A color picture tube has, as shown in FIG. 1, a structure including an envelope constructed by a panel 52 and a funnel 53 joined to the panel 52. In the periphery of the panel 52, a side wall 51 is formed. A phosphor screen 54 having three colors of R, G, and B is formed on the inner face of the panel effective portion. A shadow mask 55 in which a number of electron beam-passing apertures are formed is disposed so as to face the phosphor screen 54. The funnel 53 has a neck 56 in which an electron gun 57 for emitting three electron beams is disposed. By deflecting the three electron beams by a magnetic field generated by a deflection yoke 80 attached on the outside of the funnel 53, and by horizontally and vertically scanning the phosphor screen 54 via the shadow mask 55, a color image is displayed.
From the viewpoint of a smaller amount of entering external light and good looking, the panel of a recent color picture tube is being flattened and the shadow mask 55 is being accordingly flattened. When the shadow mask 55 is flattened, the plane of the shadow mask 55 cannot be maintained only by supporting the body of the shadow mask 55 by a frame 58. When the shadow mask 55 is simply supported only by the frame 58, the shadow mask 55 easily vibrates by external vibration, so that an adverse influence is exerted on a display image of the color picture tube. Consequently, the shadow mask 55 is stretched across the frame 58 in a state where a tensile force is applied thereto.
In a doming phenomenon that the surface of the shadow mask 55 is thermally deformed by collision of electron beams with the shadow mask 55, when the shadow mask 55 is flattened, a displacement amount of the electron beam becomes large especially around both the left and right edge faces of the screen. In order to absorb the thermal expansion caused by the collision of electron beams, a practically maximum tension close to the elastic limit is applied to the shadow mask 55.

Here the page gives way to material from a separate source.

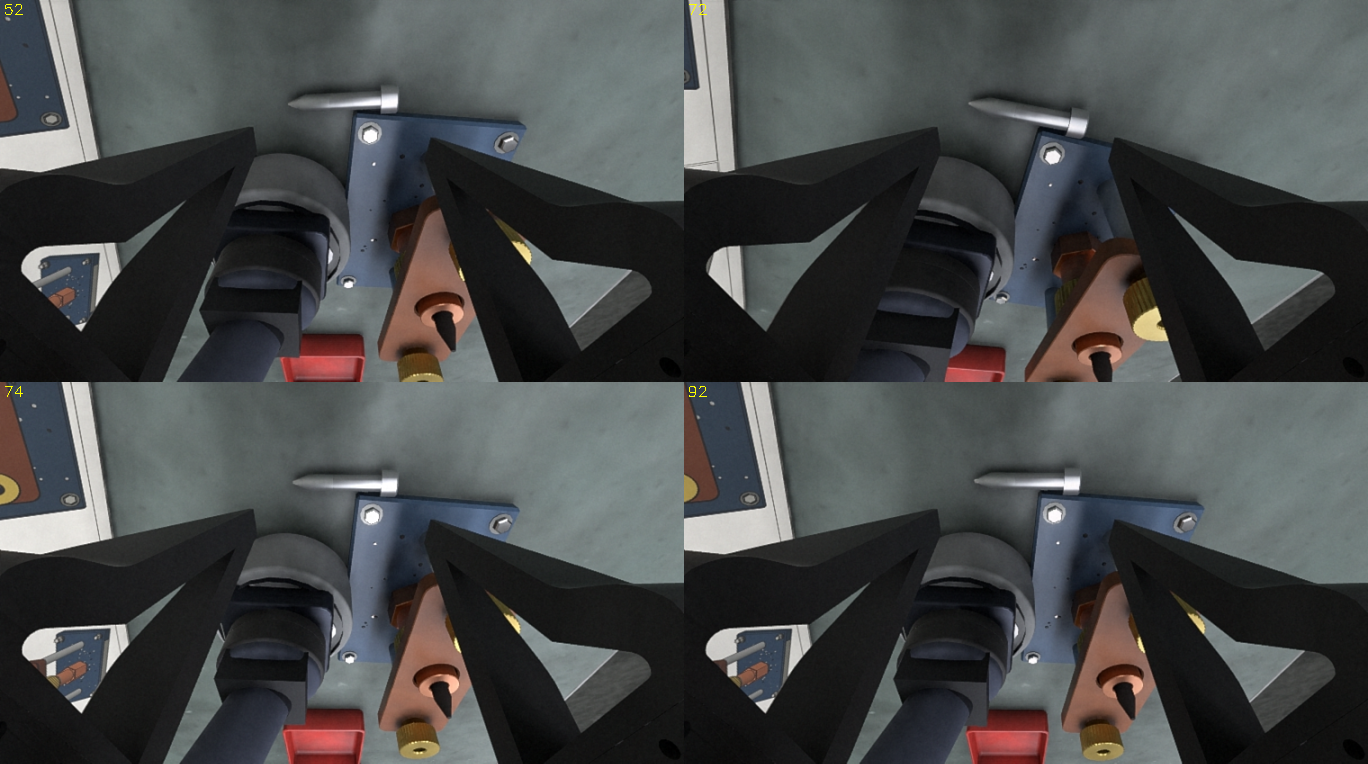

In order to display an accurate color image on the phosphor screen 54 in such a color picture tube, it is necessary to hold the shadow mask 55 in a predetermined alignment relationship to three-color phosphor layers constructing the phosphor screen 54. One of the factors that deteriorate the alignment relationship between the shadow mask 55 and the phosphor screen 54 is vibration of the shadow mask 55. Although a tensile force is applied to the shadow mask 55 as described above, it is difficult to completely suppress the vibration of the shadow mask 55 only by the tensile force. The vibration of the shadow mask 55 occurs when external vibration or impact (for example, the vibration of a loudspeaker disposed on a side of the panel 52) is transmitted from the panel 52 via an elastic support member 59 and the frame 58 to the shadow mask 55. When the shadow mask 55 vibrates, the distance between the shadow mask 55 and the phosphor screen 54 changes, and thereby a landing displacement of the electron beam occurs. It is consequently desired that the vibration of the shadow mask 55 be attenuated as much as possible in a short time.
In order to suppress the vibration of the shadow mask 55, it is necessary to suppress the vibration of the shadow mask 55 itself and the vibration of the frame 58.
As a method of suppressing the vibration of the shadow mask 55 itself, a case where a damper is provided on an edge face of the shadow mask 55 has been reported. FIG. 2 shows an example of the damper. This damper 61 has a structure obtained by bending the ends of a wire. The damper 61 is provided by passing the bent portions into openings 62 in the shadow mask 55. The size of the opening 62 in the shadow mask 55 is set so that the damper 61 can freely vibrate. When the shadow mask 55 vibrates, a part of the energy for vibrating the shadow mask 55 is used to vibrate the damper 61, so that the vibration of the shadow mask 55 is attenuated. Even the structure in which such dampers 61 are provided is insufficient to demonstrate a vibration attenuating effect over the entire shadow mask 55.
On the other hand, in order to suppress the vibration of the frame 58, it is necessary to add a function such that the vibration can be absorbed by converting the vibration energy of the frame 58 to, for example, thermal energy (hereinbelow, called a damper function). As is disclosed in Japanese Unexamined Patent Publication No. 9-293459, a conventional method in which a sliding portion is provided with the elastic support member 59 itself so as to suppress the vibration of the frame 58 by the generated friction has been reported. FIGS. 3A and 3B show the structure of the elastic support member disclosed in Japanese Unexamined Patent Publication No. 9-293459. FIG. 3A is a front view and FIG. 3B is a side view. The structure has a matching portion 65 having a matching opening 64 to be matched to a stud pin 63, a fixed portion 66 to be fixed to the frame 58, and connecting portions 67 for connecting the matching portion 65 and the fixed portion 66. The connecting portions 67 are joined together by welding in their mid-portions so as to form a V shape. The fixed portion 66 has a blade 68 that is inserted into an opening 69 formed in the matching portion 65. When the elastic support member expands and contracts in the directions indicated by the two-headed arrow as the frame vibrates, the blade 68 slides in the opening 69, thereby obtaining a damper function. However, such an elastic support member has a complicated structure and is not easily produced. Due to a problem of a high cost, it is difficult to actually adopt the elastic support member.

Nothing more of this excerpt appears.